WASHINGTON (Reuters) - Deaths and the risk of dying from Alzheimer's disease
have risen significantly in the United States during the last decade, according
to two reports released on Tuesday.
The trend comes as scientists and
drugmakers are increasingly focused on patients with few or no symptoms of the
memory-robbing disease after efforts to halt progression in those who already
have symptoms failed over the past few years.
Data from the U.S. Centers for Disease
Control and Prevention showed the risk of death from the degenerative brain
disease rose 39 percent between 2000 and 2010 even as mortality rates for other
conditions such as cancer, heart disease and stroke fell significantly.
Separate findings from the Alzheimer's
Association based on CDC data, but looking at actual deaths, found mortality up
68 percent over the same decade.
While the risk of death depends on a
patient's age, gender, race and even where they live, it is clear that it has
been increasing steadily for a long period of time, the CDC said in its
report.
Those 85 and older are far more at risk of
dying from Alzheimer's than those age 65 to 84, CDC said. Whites and women are
also at higher risk, it added.
"Compared with other selected causes,
Alzheimer's disease has been on the rise since the last decade," the CDC's
National Center for Health Statistics said, adding that "mortality from
Alzheimer's disease has steadily increased during the last 30 years."
"The Alzheimer's epidemic is clearly an
urgent issue that needs to be addressed," the Alzheimer's Association, which
advocates for patients and helps fund research, said in a statement accompanying
its annual report.
Both findings come amid a new push by U.S.
health officials to combat the disease as government and industry researchers
work to find more targeted therapies that could help patients sooner.
The U.S. Department of Health and Human
Services last year released a national action plan to address Alzheimer's
following a 2011 law signed by President Barack Obama requiring federal agencies
to coordinate their research and accelerate efforts to target the disease. The
president also highlighted the issue in his annual address to lawmakers in
January.
Additionally, the Food and Drug
Administration last month issued guidelines to make it easier to test potential
treatments in patients earlier when there may be a greater chance for them to
work.
There is currently no cure for the disease,
which the CDC said is the fifth leading cause of death for Americans age 65 and
older and the sixth leading cause overall.
That is particularly a concern as Americans
continue to live longer and the nation faces a wave of older citizens as the
so-called baby boomer generation ages.
While it is not immediately clear what is
behind the increased mortality, such a shift in aging could be a likely factor.
Increased attention could also affect diagnosis rates and those who would have
in the past simply been thought of to die from "old age" are found to have the
disease.
HIGH COST OF CARE
The healthcare costs are also
significant.
Treating those with Alzheimer's disease and
other dementia conditions cost about $200 billion in 2012, CDC said, including
$140 billion in costs to the government's Medicare and Medicaid health insurance
programs. By 2050, the costs could reach $1.1 trillion, it added.
Drugmakers are trying to develop effective
treatments for what could be a potentially large market, but so far current
pharmaceuticals only treat symptoms and do not keep the disease from
worsening.
Many have already shifted from targeting
people who already have dementia to potential treatments for early-stage
patients where they see more hope for successful intervention.

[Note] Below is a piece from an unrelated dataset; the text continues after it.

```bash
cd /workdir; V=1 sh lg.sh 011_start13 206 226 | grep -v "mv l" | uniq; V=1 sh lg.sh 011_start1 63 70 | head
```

Scientists are also working to discover new
information about the elusive and complex disease that could also help spark new
therapies. Last year, international teams of researchers identified a new risk
gene linked to inflammation that they said represented a major breakthrough.
Another initiative, highlighted by Obama in
his January speech, includes efforts to "map" the human brain to gain better
insight.
"Without the development of medical
breakthroughs that prevent, slow or stop the disease, by 2050, the number of
people with Alzheimer's disease could reach 13.8 million," the Alzheimer's
Association said in a statement, adding that other estimates put the figure as
high as 16 million.
This year, an estimated 450,000 Americans
are expected to die with the disease, it added.
Robert Egge, the group's vice president of
public policy, called it a national crisis. He also called upon the National
Institutes of Health "to reset its priorities and focus its resources" on the
disease and on Congress to fully fund the U.S. action plan.